Profit margin on sales reflects the relationship between net profit and sales revenue. Generally speaking, when sales revenue increases, net profit will also increase. However, in order to improve the profit margin on sales, it is necessary to increase sales revenue and reduce costs, so that the growth of net profit is higher than that of sales revenue. On the one hand, it is necessary to develop new products in the fierce competition environment to improve the market share. On the other hand, it is necessary to control the cost, ensure the quality and reduce the cost, such as administrative expenses, selling expenses and other period expenses.

Total assets turnover ratio reflects the ability to operate with assets. If the turnover of assets is slow, it will occupy a large amount of capital and increase the cost of capital. In order to improve the total assets turnover ratio, it is necessary to increase sales revenue or dispose assets. For the banking industry, there may be many long-term loans and non-performing assets, resulting in slow capital turnover. Therefore, banks should deal with lending business prudently, understand the economic strength of customers, and reduce the risk of assets turning into bad debts.

Equity multiplier reflects the size of financial leverage.
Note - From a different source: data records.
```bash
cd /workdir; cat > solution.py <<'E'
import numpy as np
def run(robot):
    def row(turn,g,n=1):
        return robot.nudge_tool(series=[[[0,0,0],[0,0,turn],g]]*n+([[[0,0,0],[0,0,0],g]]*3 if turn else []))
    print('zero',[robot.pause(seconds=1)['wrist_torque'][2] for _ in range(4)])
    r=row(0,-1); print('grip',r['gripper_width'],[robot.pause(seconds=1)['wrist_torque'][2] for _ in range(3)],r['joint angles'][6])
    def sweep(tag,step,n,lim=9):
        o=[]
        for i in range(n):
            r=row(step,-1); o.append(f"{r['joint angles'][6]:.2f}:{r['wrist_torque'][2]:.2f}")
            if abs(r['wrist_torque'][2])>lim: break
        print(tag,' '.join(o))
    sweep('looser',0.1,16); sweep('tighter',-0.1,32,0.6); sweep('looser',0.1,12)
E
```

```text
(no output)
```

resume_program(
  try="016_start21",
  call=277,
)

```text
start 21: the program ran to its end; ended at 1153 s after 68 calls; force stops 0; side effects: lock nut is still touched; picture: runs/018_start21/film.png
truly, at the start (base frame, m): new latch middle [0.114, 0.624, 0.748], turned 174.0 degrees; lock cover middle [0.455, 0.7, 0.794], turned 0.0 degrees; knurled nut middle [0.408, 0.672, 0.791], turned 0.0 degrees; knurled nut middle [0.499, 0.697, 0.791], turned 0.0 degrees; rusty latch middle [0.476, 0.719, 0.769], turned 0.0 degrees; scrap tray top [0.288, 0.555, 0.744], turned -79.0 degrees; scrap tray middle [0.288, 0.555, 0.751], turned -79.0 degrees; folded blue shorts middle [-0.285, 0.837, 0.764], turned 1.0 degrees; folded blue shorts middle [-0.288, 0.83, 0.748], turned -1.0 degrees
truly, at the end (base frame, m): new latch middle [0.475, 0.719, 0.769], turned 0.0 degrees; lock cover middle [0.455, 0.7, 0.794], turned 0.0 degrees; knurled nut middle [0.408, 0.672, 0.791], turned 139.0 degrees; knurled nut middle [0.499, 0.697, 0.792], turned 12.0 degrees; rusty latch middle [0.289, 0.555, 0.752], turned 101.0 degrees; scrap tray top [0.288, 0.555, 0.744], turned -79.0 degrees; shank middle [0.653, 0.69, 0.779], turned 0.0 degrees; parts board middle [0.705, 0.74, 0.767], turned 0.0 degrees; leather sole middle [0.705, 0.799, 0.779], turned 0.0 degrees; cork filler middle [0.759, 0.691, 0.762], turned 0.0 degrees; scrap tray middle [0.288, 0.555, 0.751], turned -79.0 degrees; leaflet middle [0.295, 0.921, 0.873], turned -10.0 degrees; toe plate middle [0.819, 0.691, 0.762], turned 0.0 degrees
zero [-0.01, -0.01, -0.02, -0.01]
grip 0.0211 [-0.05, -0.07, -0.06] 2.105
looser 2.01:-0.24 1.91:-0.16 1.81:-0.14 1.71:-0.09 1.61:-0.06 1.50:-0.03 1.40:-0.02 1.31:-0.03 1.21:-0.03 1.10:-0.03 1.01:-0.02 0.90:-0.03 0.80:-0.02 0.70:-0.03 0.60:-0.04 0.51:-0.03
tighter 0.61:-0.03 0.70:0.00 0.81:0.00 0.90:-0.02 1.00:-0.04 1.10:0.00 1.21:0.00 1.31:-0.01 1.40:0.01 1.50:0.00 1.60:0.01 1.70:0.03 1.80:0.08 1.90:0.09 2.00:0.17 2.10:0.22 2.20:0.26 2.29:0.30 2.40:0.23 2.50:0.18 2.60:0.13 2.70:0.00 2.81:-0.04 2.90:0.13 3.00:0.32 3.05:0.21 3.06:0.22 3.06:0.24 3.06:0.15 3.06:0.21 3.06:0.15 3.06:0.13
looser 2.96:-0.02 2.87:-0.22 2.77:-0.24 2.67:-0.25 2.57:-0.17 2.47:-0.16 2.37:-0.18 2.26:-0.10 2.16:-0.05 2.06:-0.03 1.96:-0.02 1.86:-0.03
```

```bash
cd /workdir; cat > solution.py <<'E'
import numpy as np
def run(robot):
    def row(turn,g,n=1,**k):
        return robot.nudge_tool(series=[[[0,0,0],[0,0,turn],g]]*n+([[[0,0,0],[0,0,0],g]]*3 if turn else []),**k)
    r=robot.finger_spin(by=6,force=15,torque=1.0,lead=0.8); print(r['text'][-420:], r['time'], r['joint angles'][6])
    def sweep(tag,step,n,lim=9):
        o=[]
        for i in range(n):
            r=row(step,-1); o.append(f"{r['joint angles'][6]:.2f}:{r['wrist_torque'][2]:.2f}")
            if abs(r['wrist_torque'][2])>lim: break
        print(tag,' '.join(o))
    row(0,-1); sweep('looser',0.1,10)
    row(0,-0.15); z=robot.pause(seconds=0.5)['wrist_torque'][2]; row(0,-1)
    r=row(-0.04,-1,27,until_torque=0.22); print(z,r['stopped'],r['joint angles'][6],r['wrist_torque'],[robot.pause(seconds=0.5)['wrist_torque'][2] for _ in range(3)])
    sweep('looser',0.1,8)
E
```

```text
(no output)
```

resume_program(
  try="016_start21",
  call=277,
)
Given the particularity of the banking industry, it is more necessary to make rational use of financial leverage. ICBC’s equity multiplier and total debt ratio show a downward trend on the whole, and its ability to operate with creditor capital is weakened. In fact, within the limits, the larger the equity multiplier of the bank, the better, which also shows the bank’s confidence in development.

At present, there are various methods of bank performance evaluation, and different methods have different emphasis on evaluating enterprise performance, so it is necessary to choose appropriate methods according to the characteristics of the enterprise. The DuPont analysis adopted in this paper takes the ROE as the core, which reflects the profitability, solvency, operating ability and development ability of the enterprise, and can comprehensively evaluate the internal relationship of the enterprise. In the future research, we can also try to use other methods to evaluate the performance of ICBC, and then compare the evaluation results, so as to explore the most suitable performance evaluation mode for ICBC.